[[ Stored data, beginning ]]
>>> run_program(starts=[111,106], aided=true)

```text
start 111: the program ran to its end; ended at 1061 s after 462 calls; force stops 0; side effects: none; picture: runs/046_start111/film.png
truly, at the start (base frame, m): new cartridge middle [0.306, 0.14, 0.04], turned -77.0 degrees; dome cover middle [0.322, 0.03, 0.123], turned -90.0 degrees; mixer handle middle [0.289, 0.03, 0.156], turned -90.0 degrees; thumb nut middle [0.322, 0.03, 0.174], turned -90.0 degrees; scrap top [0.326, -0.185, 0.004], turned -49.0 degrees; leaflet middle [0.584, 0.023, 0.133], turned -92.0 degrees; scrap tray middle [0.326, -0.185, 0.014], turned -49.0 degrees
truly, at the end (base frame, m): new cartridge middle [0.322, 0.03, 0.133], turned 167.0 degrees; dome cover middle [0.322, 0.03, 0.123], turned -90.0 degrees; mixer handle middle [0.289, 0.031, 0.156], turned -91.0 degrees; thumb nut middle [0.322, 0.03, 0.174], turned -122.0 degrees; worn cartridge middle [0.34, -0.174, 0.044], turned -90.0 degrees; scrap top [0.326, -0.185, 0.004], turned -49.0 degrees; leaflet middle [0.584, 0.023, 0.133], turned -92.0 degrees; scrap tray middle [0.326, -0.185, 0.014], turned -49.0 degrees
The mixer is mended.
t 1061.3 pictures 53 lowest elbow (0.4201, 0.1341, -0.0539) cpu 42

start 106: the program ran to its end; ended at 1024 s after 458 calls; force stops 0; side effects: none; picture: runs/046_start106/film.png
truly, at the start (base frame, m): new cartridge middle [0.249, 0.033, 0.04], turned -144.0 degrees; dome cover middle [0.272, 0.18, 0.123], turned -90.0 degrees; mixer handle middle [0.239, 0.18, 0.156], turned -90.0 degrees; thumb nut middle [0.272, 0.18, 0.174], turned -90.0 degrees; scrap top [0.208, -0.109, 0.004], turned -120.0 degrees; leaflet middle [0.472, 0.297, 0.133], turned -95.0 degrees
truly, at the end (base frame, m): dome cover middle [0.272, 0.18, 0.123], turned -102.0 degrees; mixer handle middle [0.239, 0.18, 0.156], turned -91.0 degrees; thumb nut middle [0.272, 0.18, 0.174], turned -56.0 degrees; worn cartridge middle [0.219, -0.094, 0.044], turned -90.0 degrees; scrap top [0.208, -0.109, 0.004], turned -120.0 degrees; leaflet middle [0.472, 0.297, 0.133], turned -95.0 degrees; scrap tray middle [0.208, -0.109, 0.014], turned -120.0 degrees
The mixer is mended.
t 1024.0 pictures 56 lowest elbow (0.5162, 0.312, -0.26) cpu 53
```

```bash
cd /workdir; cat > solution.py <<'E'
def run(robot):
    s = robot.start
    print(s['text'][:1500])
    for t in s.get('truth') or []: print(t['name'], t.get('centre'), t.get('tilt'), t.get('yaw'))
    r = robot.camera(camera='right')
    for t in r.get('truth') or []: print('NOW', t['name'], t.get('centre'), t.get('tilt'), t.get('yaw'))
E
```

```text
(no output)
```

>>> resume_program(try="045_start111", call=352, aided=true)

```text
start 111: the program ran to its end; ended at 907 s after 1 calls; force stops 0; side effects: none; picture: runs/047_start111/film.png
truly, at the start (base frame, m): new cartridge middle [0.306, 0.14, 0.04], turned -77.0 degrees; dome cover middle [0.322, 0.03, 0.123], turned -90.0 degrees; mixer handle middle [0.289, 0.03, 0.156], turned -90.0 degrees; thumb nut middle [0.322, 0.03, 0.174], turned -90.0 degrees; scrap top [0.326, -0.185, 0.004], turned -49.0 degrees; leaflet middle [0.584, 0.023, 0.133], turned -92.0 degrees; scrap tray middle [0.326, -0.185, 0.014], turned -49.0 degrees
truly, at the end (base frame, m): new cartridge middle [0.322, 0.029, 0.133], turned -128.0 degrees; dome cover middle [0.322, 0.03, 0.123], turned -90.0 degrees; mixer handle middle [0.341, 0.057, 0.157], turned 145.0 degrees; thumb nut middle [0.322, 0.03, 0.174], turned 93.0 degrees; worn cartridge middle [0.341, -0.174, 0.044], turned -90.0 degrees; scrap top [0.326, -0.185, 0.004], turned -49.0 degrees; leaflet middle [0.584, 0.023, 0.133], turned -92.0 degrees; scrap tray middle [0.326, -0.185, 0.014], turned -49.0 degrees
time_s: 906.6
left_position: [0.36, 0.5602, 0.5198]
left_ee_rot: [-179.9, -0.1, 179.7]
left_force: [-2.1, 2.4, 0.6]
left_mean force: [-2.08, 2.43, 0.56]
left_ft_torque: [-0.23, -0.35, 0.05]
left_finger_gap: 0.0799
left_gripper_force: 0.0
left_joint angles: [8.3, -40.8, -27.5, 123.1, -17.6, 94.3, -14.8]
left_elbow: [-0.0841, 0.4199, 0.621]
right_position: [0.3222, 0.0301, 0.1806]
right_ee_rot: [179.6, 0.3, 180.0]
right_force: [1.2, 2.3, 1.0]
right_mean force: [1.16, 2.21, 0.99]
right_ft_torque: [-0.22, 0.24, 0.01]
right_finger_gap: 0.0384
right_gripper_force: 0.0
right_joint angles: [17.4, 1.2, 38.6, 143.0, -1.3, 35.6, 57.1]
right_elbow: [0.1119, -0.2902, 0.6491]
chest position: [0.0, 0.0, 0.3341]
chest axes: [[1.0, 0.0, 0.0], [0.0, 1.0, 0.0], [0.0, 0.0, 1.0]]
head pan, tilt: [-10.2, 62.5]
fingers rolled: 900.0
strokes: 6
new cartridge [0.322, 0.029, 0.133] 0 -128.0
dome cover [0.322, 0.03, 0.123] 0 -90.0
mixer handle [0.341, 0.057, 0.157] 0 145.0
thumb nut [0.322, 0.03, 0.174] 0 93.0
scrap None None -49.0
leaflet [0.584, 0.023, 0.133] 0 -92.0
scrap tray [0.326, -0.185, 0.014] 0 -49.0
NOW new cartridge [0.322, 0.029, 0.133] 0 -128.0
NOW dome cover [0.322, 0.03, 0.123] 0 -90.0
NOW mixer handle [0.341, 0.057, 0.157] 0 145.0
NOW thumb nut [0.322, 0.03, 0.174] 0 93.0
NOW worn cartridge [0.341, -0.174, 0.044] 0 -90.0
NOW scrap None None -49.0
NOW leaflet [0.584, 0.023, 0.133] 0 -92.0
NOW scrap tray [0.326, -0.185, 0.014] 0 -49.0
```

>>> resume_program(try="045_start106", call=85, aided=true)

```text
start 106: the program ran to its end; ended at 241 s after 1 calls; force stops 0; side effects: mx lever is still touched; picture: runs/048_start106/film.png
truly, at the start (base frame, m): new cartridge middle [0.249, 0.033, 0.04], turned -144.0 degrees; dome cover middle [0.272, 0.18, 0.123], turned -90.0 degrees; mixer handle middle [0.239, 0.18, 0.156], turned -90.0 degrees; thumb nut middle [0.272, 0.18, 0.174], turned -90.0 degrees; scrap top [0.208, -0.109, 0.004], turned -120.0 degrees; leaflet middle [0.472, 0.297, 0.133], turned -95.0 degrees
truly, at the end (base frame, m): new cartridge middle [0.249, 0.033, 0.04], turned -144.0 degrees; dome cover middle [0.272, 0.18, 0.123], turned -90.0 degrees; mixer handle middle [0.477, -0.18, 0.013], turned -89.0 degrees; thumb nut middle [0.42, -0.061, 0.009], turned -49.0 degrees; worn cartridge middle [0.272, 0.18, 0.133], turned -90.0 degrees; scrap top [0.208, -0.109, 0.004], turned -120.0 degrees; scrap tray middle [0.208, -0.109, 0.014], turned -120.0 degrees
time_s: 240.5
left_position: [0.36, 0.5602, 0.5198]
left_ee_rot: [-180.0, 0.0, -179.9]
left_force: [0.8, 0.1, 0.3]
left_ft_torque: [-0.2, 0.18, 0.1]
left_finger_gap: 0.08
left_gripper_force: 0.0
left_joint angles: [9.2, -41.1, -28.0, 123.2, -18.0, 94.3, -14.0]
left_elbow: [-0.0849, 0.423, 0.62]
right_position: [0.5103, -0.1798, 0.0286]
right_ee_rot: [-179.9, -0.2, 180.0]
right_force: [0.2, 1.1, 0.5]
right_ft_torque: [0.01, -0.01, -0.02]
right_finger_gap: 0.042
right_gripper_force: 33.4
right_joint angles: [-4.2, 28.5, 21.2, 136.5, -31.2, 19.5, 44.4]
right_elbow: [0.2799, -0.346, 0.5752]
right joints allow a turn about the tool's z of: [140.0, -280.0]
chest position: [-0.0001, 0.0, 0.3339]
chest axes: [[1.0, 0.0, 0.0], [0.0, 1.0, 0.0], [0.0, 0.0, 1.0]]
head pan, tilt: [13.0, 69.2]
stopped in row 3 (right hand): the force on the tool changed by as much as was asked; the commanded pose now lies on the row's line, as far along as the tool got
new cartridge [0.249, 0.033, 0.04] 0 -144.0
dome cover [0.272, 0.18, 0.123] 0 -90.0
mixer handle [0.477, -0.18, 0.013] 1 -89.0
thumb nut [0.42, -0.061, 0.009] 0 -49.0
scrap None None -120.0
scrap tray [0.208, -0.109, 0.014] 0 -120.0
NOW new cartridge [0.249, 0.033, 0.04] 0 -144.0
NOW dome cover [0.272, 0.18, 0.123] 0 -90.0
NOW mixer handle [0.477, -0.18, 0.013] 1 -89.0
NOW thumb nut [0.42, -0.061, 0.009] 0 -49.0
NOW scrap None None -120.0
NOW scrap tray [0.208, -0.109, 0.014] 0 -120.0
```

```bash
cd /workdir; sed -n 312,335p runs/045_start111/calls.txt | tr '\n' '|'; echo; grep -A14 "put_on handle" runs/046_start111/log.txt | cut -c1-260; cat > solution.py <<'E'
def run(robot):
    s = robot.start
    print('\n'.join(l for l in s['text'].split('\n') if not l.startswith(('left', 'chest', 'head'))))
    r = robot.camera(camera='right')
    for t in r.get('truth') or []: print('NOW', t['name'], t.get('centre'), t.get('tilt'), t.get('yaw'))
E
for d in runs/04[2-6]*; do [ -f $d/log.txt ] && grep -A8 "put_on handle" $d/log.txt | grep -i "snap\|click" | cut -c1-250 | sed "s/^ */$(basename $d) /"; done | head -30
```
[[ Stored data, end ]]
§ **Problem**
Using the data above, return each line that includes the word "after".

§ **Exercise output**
start 111: the program ran to its end; ended at 1061 s after 462 calls; force stops 0; side effects: none; picture: runs/046_start111/film.png
start 106: the program ran to its end; ended at 1024 s after 458 calls; force stops 0; side effects: none; picture: runs/046_start106/film.png
start 111: the program ran to its end; ended at 907 s after 1 calls; force stops 0; side effects: none; picture: runs/047_start111/film.png
start 106: the program ran to its end; ended at 241 s after 1 calls; force stops 0; side effects: mx lever is still touched; picture: runs/048_start106/film.png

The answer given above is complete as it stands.